Wayne Thiebaud, Untitled (Six Soda Pop Bottles), ca. 1985, Watercolor on paper, Collection of Matt and Maria Bult.

Painted with a sugary impasto, this masterly work can seem fresh and ready to melt in the summer sun. Thiebaud was the American Giorgio Morandi for his uncanny ability to transform paint into the subjects he depicted. In part this is due to the halation effects along his edges, as shadows are broken into lines and fields of blue and red that become delicate frosting for his forms, as seen in such works as Strawberry Cone (1969) and Two Tulip Sundaes (2010) and even such portraits as Betty Jean (ca. 1965). Thiebaud was particularly attuned to the textures of his media. His thirst-quenching Untitled (Six Soda Pop Bottles) (ca. 1985) would only work as a watercolor on paper. His Cheese Display (1969) feels milky-smooth, while his Beach Gathering (2000–15) appears encrusted with sand. Due to this innate sense for intimism, I find his portraits and still lifes work better than his landscapes.

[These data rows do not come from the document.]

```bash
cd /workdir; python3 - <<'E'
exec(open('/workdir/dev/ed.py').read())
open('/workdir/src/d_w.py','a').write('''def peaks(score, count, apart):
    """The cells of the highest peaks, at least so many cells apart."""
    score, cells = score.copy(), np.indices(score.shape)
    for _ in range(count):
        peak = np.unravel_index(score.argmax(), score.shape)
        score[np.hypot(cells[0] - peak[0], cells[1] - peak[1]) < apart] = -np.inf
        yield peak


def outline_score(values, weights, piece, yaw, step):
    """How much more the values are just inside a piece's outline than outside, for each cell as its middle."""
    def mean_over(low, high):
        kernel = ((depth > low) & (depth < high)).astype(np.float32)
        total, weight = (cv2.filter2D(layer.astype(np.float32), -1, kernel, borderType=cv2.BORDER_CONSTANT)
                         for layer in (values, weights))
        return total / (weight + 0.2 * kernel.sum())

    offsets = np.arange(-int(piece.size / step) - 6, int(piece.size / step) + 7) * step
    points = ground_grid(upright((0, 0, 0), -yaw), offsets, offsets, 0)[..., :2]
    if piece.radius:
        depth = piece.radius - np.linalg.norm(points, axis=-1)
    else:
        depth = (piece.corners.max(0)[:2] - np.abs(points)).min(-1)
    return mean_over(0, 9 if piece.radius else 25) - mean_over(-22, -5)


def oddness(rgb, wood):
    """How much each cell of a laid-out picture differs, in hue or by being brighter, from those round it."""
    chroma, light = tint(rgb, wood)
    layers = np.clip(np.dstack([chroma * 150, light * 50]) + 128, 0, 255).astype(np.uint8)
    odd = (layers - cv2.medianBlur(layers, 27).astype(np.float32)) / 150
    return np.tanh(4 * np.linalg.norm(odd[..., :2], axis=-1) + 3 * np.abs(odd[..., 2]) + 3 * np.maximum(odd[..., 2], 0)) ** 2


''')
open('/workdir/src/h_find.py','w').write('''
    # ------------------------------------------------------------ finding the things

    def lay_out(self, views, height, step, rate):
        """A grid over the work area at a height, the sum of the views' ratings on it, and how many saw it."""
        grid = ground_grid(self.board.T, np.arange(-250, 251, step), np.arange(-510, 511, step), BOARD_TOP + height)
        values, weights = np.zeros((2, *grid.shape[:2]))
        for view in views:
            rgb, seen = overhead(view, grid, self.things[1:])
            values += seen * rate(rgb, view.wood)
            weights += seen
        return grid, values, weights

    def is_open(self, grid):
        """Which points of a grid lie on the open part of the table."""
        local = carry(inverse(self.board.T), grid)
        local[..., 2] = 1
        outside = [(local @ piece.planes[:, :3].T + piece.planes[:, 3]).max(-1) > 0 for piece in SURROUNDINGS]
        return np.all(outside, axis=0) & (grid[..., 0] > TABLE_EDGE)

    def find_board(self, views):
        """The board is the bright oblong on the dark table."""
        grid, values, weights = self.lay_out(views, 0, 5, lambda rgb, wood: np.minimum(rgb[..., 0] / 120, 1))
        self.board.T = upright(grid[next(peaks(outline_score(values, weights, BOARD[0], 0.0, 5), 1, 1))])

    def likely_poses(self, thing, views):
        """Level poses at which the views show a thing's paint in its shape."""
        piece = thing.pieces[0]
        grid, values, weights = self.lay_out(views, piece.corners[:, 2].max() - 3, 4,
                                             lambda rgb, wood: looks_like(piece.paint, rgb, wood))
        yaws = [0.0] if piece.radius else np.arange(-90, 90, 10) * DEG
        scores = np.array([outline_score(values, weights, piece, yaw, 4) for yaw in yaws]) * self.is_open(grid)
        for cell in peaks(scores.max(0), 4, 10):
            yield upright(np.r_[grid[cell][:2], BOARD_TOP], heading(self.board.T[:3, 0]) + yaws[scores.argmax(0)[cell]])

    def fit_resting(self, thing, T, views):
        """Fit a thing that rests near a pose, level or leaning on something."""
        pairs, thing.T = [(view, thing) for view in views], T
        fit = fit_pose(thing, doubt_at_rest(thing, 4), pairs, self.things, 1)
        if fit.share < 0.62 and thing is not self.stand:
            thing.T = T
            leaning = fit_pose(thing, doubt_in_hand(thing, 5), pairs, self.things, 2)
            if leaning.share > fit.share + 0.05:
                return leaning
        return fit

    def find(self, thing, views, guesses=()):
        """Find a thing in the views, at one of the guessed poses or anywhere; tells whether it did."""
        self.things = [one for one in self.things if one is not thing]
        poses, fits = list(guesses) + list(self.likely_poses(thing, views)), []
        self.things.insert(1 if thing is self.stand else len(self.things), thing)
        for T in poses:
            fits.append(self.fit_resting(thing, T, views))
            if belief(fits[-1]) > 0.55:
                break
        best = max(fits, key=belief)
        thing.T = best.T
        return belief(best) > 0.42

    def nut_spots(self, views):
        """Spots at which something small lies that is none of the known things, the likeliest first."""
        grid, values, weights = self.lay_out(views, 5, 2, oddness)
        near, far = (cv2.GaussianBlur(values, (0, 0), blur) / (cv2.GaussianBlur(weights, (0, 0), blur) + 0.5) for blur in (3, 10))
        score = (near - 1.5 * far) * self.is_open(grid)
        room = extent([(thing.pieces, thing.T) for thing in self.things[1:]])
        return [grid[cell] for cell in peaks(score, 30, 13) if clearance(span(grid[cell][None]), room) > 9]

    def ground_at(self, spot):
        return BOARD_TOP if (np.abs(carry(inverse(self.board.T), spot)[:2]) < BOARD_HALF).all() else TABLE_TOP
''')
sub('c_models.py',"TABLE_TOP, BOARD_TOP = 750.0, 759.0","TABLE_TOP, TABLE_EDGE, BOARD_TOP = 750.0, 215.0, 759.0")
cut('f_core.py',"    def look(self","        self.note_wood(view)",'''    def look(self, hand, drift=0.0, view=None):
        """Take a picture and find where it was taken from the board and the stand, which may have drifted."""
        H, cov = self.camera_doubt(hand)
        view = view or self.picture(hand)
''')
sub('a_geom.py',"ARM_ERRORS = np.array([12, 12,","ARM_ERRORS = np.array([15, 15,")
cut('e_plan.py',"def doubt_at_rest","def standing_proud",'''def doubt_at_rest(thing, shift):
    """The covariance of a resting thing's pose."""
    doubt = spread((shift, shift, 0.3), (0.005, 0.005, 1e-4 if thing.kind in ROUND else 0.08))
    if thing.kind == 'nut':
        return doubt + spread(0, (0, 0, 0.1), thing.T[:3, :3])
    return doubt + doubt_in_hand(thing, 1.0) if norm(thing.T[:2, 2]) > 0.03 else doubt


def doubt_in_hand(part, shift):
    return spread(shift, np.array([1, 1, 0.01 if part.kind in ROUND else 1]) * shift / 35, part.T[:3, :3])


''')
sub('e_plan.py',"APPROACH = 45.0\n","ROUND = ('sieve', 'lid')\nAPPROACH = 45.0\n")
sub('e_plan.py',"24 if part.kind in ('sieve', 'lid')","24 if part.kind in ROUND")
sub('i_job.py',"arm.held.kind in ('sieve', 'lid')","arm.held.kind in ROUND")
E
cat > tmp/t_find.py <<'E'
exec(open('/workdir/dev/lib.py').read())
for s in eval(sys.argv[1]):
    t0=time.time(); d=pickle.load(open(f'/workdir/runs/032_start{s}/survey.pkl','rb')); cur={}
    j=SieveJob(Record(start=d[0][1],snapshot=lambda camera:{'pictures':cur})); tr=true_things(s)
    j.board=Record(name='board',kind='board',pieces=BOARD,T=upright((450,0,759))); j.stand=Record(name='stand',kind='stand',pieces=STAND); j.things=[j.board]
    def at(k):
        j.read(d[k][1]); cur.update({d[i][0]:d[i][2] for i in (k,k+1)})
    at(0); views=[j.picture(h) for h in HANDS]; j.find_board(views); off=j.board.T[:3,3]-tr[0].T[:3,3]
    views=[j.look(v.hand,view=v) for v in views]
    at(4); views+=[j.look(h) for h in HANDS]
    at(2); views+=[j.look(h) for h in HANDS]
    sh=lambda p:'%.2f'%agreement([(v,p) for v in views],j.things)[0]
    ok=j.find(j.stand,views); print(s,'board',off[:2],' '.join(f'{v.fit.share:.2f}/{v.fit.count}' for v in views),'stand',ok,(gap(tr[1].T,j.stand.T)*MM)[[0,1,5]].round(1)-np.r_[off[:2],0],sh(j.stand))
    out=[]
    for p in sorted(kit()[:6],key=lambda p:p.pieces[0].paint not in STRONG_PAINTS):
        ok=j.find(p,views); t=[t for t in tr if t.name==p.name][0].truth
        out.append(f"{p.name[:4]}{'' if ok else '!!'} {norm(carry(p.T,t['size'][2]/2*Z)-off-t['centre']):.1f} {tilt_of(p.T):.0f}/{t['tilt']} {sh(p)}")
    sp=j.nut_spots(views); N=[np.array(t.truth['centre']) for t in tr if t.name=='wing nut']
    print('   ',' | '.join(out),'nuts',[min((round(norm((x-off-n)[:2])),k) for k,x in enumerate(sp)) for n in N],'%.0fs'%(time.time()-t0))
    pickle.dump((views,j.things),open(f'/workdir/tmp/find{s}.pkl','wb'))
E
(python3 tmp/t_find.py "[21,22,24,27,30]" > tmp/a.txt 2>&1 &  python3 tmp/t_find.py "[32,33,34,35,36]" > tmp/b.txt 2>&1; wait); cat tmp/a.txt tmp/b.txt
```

Thiebaud was at his best when subject and painting could melt into one.

The paintings in “Paul Resika: Ode to the Moon,” on view last month at Bookstein Projects, spanned a remarkable eighty years.3 A suite of bold new work, of celestial bodies pared down to brushstroke, color, and form, all painted in Resika’s ninety-fifth year, was connected to Moonlight, a small landscape executed in 1943–44, when the artist was just sixteen years old. Beyond the official show, the gallery’s office also featured an extra work from the artist’s collection: Panorama of the Hudson (The Mermaid and the Factory) (1948), a wild composition of bridges, train tracks, and the ghost-like rollercoaster of the long-departed Palisades Amusement Park—painted at a time when the teenage artist could catch a ferry there just across town from his Central
Harlem studio.

Paul Resika, Moonlight, 1943–44, Oil on canvas, Bookstein Projects, New York.

The brightness and compositions may have varied, but everywhere a minimum of line defined depth in what were otherwise blind, blinding, and turbulent sights. Illuminated across time, the full assembly revealed a consistency of vision and a connected sense for the bare essentials. Revisiting the illusion of light in paint, Resika in his latest work has doubled down on the experimental quality of what can be done with a minimum of means. In several canvases, a simple dash, placed just right, becomes a horizon line reflecting the luminous spheres above. These orbs, all of slightly different values, meanwhile appear to fill the canvases with various shades of glowing color. “Marcel Breuer told me never to paint a green picture,” Resika explained to me when I ran into him at the gallery. So he did just that. This painter, who has been bucking convention for eighty years, remains a guiding light for the daring possibilities of oil on canvas.

Paul Resika, End of the Day #12, Oil on canvas, 2023, Bookstein Projects, New York.

  1. “Klimt Landscapes” was on view at Neue Galerie, New York, from February 15 through May 6, 2024. 

  2. “Wayne Thiebaud: Summer Days” opened at Acquavella Galleries, New York, on April 26 and remains on view through June 14, 2024. 

  3. “Paul Resika: Ode to the Moon” was on view at Bookstein Projects, New York, from April 18 through May 31, 2024.